There’s got to be a quicker route to this site.
This site got me thinking straight, and gave me the ability to distance myself and view the situation for what it is, not what I want it to be. The best advice for me, for sure, is how to distinguish between true remorse and Naugahyde … honestly, I was so naïve that I didn’t think it was possible to be so nice to me and not really mean it. I’ve always said what I mean (with the necessary filters in place, as society dictates!). Never heard of love bombing before I found this site.
So thank you! I’m less crazy-makeable than I was!!!!
Super late to the party – Happy Birthday Chump Lady! Oh, to be 49 again! Hope you are getting your funkadelic on and celebrating to the max! -The Commodores classic is ringing in my brain – and mighty mighty is taking on a whole new meaning! All the best to you and chump nation.
“She’s a brick house, she’s mighty mighty
And just lettin’ it all hang out and she’s a brick house…”
…And, to the super sweet CN guys, this is for you too! He is Mighty, Mighty!
Wishing you a wonderful Birthday CL!!! Thank you for this blog it has been a window for me seeing and understanding a narc cheater and the disorder that comes with it. Tuesday will come for me at some point and that will be my ‘birth’ day. Believe me, this marriage vagina is one I am dying to exit! 🙂
I love CL❗️I pray every day for her too. wHen I feel week I remember her story of saving money and moving in a few months. I read all her stories in order. I went to the doctor and followed her instruction to the “T” you CN are the only one that knows my story not even my mom or relatives. I am just waiting to “scape” like Houdini …. I just want to walk out on my feet and not wait for $$ from the f&/@ing bastard. NO MC just CN & CL keep me going week by week!
Happy birthday, CL! Thanks for all the hard work you have poured into this site and this community!
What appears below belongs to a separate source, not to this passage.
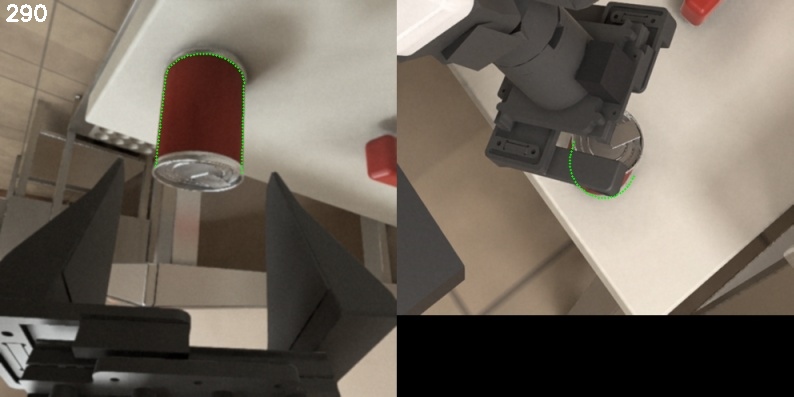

Happy birthday Tracy! I am so grateful for your sharing your experiences and insights so publicly. Your site has been a godsend to me the past 8 months since my STBXH left me and our three young children. Everything described here is what I went through. Before finding your site, I felt so alone in the surreal experiences I went through on multiple DDays and fake reconciliation. I also turned 40 this year like many of the writers. For my 39th birthday, my STBXH went shopping for my present with the woman who was his AP. I didn’t know she was AP at the time (she was a married friend of mine) but something made me very uncomfortable about it. He always made me feel like I was crazy for being suspicious – your comment about feeling relief when you find out it is true that your partner is cheating spoke to me – I finally knew I wasn’t crazy. My divorce lawyer had me hire a private investigator and I learned about the AP and that he was cheating on the AP with a 20 year old (he is 41). Anyway, I just wanted to thank you for helping me put into perspective what I’ve bren through and give me hope for a better future. Wishing you all the best!
There are very few sayings that have stuck with me over the years. Someone quoting “Codependency is the addiction to the POTENTIAL of things” is what first drew me to check out your site. I still believe it’s quite brilliant and quite true. Happy belated Birthday CL. Thank you so much for doing what you do and telling it like it is.
Happy Birthday, Tracy. I always felt September babies were after thoughts of passion during New Years celebrations.
Hope it was a delightful one this year!